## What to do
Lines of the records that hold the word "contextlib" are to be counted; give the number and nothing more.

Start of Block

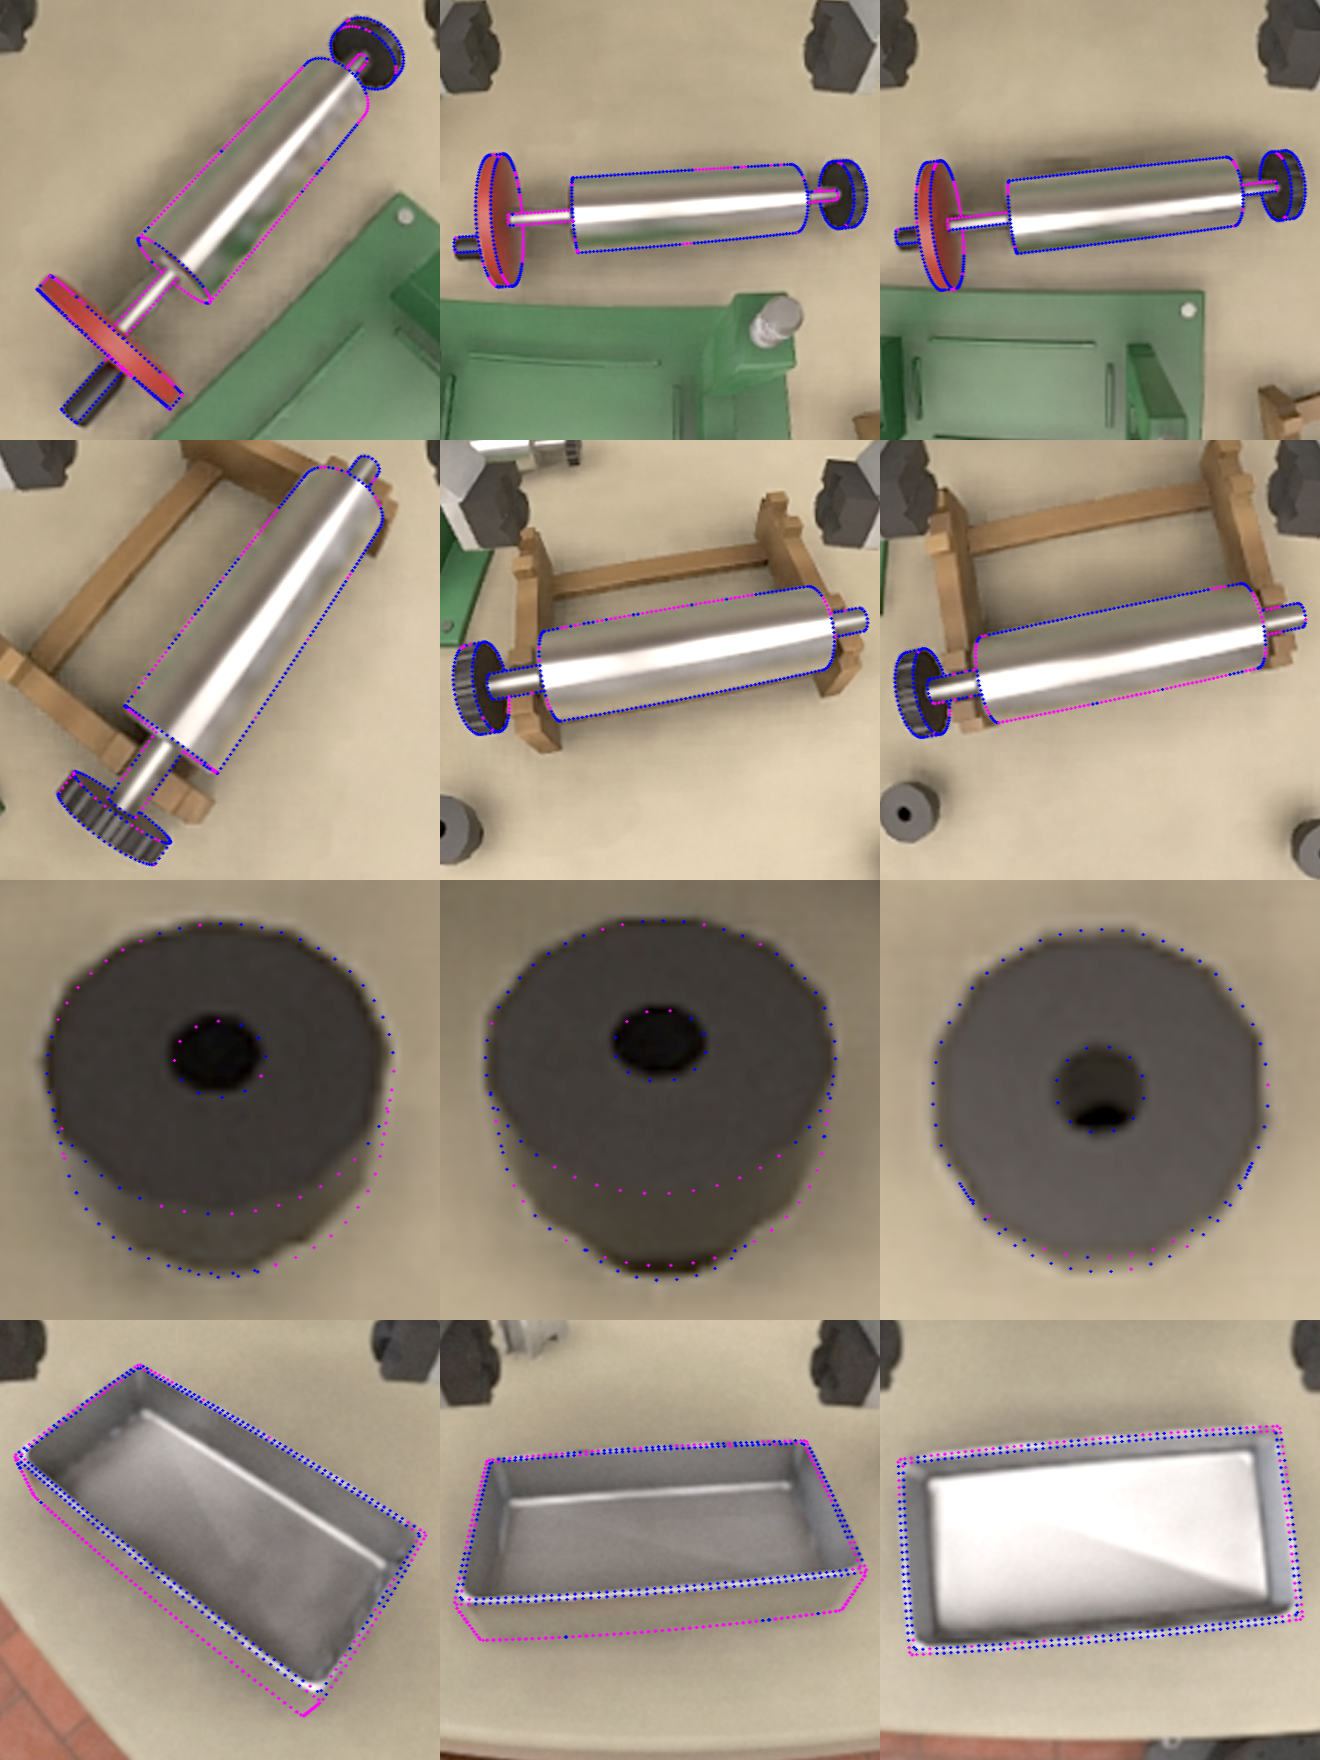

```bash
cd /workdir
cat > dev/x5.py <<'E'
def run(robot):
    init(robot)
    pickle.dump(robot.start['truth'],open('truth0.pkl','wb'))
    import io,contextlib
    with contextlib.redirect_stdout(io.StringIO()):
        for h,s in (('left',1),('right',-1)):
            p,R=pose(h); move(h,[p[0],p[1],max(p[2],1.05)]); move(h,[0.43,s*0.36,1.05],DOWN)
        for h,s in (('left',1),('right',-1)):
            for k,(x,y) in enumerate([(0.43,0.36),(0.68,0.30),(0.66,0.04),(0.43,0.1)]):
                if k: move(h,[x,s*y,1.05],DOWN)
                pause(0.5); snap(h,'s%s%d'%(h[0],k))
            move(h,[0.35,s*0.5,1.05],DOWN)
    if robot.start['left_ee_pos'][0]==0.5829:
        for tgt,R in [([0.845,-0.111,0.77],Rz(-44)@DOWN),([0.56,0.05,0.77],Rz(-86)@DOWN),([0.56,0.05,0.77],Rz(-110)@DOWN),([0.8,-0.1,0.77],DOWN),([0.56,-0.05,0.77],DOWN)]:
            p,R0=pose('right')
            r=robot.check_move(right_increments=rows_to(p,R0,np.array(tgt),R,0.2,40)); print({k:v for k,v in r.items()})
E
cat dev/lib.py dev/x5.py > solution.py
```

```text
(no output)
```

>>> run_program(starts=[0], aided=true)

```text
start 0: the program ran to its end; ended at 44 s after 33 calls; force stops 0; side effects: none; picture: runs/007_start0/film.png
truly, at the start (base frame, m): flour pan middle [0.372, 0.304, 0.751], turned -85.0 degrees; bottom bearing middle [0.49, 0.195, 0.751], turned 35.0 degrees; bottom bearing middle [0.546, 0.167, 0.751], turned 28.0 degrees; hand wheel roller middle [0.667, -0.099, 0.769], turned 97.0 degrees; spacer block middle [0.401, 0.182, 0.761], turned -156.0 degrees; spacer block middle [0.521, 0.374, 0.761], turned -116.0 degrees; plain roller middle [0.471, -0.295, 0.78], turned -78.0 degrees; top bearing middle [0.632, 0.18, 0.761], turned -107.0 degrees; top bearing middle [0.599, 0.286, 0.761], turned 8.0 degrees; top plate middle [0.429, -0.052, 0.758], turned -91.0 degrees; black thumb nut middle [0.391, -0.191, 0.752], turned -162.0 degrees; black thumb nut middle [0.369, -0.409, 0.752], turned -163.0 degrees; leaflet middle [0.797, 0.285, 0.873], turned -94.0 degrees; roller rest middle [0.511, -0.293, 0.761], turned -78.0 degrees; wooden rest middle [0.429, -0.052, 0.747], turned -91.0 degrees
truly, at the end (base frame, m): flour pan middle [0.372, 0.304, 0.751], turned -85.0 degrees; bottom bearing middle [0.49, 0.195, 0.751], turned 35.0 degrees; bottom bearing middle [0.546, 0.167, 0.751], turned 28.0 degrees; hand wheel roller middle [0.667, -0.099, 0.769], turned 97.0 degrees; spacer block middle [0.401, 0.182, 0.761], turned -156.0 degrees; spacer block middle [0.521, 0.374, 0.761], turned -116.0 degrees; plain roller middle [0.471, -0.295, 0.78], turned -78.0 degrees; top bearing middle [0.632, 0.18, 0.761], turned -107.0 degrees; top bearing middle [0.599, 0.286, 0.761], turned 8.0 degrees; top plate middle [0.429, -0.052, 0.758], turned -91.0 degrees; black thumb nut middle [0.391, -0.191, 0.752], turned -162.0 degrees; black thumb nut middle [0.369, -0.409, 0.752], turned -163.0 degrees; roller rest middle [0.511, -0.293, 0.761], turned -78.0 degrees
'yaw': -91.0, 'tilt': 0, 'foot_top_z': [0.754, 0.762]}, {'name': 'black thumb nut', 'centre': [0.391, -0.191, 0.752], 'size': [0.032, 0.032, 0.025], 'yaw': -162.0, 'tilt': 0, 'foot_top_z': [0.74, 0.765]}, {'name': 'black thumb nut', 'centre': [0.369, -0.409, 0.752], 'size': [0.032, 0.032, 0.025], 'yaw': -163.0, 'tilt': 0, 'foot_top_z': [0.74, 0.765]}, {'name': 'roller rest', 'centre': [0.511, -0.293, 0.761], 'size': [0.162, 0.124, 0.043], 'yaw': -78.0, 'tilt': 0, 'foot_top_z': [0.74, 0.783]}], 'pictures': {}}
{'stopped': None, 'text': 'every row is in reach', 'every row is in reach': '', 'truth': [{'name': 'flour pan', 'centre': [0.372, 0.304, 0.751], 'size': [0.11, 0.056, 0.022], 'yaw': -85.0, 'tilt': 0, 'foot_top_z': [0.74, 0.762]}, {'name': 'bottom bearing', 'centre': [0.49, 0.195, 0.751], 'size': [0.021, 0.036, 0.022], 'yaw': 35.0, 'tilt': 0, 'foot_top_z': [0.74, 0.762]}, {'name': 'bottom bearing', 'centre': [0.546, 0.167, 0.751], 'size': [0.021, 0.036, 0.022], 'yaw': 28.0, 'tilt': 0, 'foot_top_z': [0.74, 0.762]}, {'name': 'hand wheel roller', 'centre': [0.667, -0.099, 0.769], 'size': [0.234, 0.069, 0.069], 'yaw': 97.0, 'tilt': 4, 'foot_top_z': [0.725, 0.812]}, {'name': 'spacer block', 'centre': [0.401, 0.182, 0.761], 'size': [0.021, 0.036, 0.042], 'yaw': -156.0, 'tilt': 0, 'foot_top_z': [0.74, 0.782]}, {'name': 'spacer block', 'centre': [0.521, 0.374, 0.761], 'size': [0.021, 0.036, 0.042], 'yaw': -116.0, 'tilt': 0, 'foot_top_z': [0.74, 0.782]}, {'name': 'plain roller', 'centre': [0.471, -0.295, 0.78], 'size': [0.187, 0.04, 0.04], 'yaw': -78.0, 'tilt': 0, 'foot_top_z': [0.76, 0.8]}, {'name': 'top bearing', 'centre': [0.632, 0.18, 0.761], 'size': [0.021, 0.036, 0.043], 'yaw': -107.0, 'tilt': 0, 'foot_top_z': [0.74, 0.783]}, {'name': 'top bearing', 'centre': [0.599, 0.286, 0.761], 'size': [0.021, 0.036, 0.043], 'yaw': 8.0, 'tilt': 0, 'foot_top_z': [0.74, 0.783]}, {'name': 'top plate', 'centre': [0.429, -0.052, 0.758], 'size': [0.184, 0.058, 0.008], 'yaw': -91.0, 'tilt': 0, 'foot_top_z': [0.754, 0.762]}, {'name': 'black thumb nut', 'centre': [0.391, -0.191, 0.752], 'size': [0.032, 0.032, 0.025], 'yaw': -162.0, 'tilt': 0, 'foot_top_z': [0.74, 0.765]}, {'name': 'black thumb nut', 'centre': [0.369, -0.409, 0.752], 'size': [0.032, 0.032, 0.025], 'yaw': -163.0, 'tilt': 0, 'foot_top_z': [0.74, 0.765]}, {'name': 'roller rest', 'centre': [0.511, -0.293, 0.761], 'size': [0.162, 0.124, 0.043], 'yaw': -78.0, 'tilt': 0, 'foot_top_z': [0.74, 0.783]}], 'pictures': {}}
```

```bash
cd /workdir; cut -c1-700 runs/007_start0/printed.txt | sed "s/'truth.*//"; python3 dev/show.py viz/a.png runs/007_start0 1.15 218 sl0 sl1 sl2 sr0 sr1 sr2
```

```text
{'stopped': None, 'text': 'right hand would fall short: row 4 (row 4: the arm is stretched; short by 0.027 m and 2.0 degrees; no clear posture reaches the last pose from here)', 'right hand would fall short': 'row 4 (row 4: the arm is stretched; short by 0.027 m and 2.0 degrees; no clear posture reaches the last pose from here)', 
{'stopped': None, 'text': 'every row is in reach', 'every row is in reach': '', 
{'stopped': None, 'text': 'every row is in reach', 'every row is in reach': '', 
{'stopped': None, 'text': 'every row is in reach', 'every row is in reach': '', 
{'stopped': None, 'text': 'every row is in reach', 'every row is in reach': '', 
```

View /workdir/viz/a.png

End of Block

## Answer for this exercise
2